The next Tuesday, hundreds of people gathered in the Yard, to protest the war. The SDS, the Students for a Democratic Society, called for an action the next day against Dow Chemical recruiters. Wednesday morning, after my morning class, I headed over to a mass of students with a sprinkling of faculty between Mallinckrodt Hall and the Conant chemistry building. The SDS leaders soon realized the recruiter in Conant had no interviews scheduled, that the real action was over in Mallinckrodt, so they urged the crowd to block that building. The Dean of the College was just coming out with the real recruiter, hoping to sneak him away from the protesters. Once he saw the crowd, they darted back inside. Dean Glimp then spent most of the next seven hours attempting to negotiate his “release”. Scores of students gave their Bursar’s cards in a thick packet to him, calling his bluff when he said he would sever their relationship with Harvard if they didn’t disperse and allow the recruiter to leave. It was a heated confrontation, but without any of the violence Eddie had described in Washington just a few days earlier. Even so, I felt things could erupt at any moment. My legs were wobbly, my mind raced, as I walked back home to Cabot, grabbed a few more books, and headed got Hilles for some pre-dinner studying.
That evening, I was still jittery from the scene in the yard. Jeanne and Marcia were both engrossed in writing papers due that week, so I chanced a call to Mike. He now shared a top-floor room with two other sophomores, and they had their own telephone, so I was pretty certain I could talk with him.

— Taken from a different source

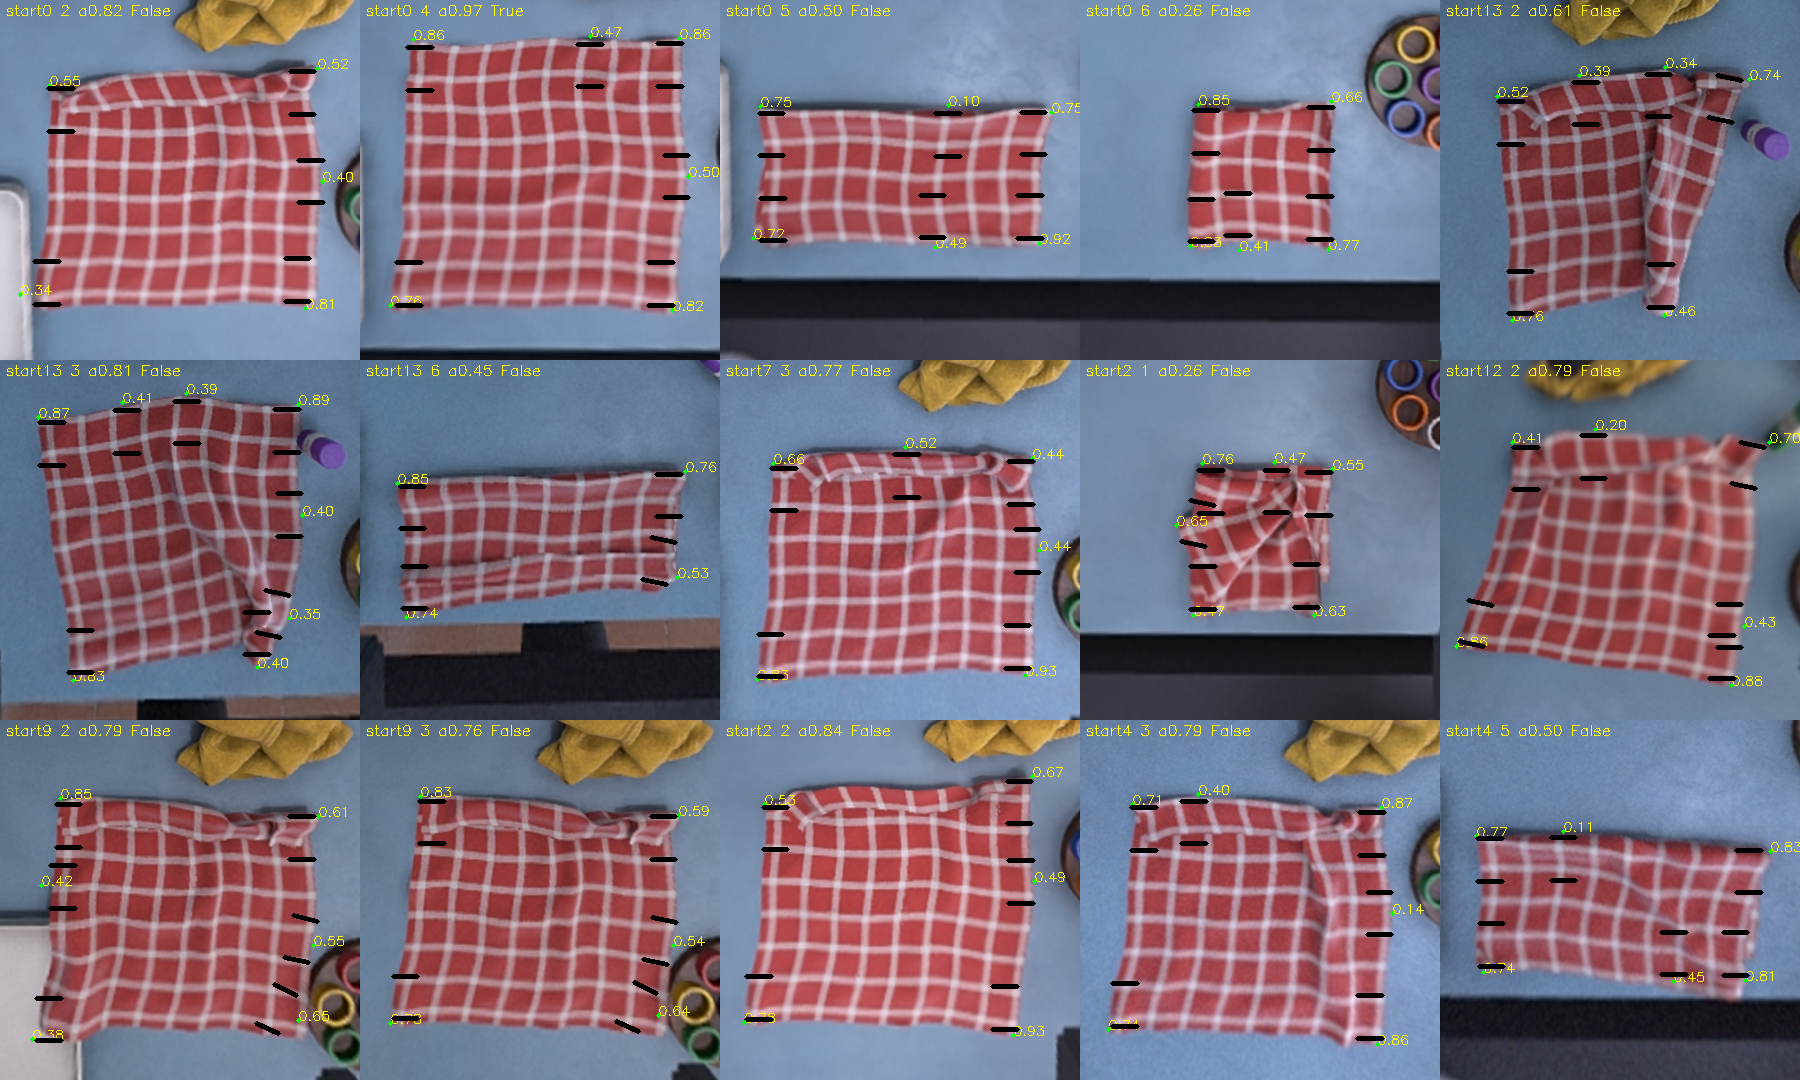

His part of the suite was actually the living room, converted into his space while the other two occupied separate rooms intended, with bunks, for two each. How they had gotten this deal, I never really understood, but it seemed fairly luxurious.
“Mike, can we go to New York next weekend…”
“Uh, I’ve got this Organic Chemistry test on Monday, and I’m not doing so well there. I haven’t figured it out yet. I got a C minus on the first test last week.”
“I really need to get away. They had an anti-war rally here today, and I’m feeling so tense. I want to see a play, maybe walk up to Central Park.”
“How would that work, anyway?”
“I could take the train down to Meriden Saturday morning, you meet me there, then we go into the City, find a student rush matinee, it doesn’t matter which one, one with tickets. I’ll look in the New Yorker, see what’s happening. OK, please?”
He was quiet for several seconds, thinking. “Right. I can study tonight, tomorrow, Friday. What time does that train get in?”
Of course, I’d already figured this out. “The schedule says if I take the first one, I’m in Meridan at 9:12, we get into New York by 11:45.”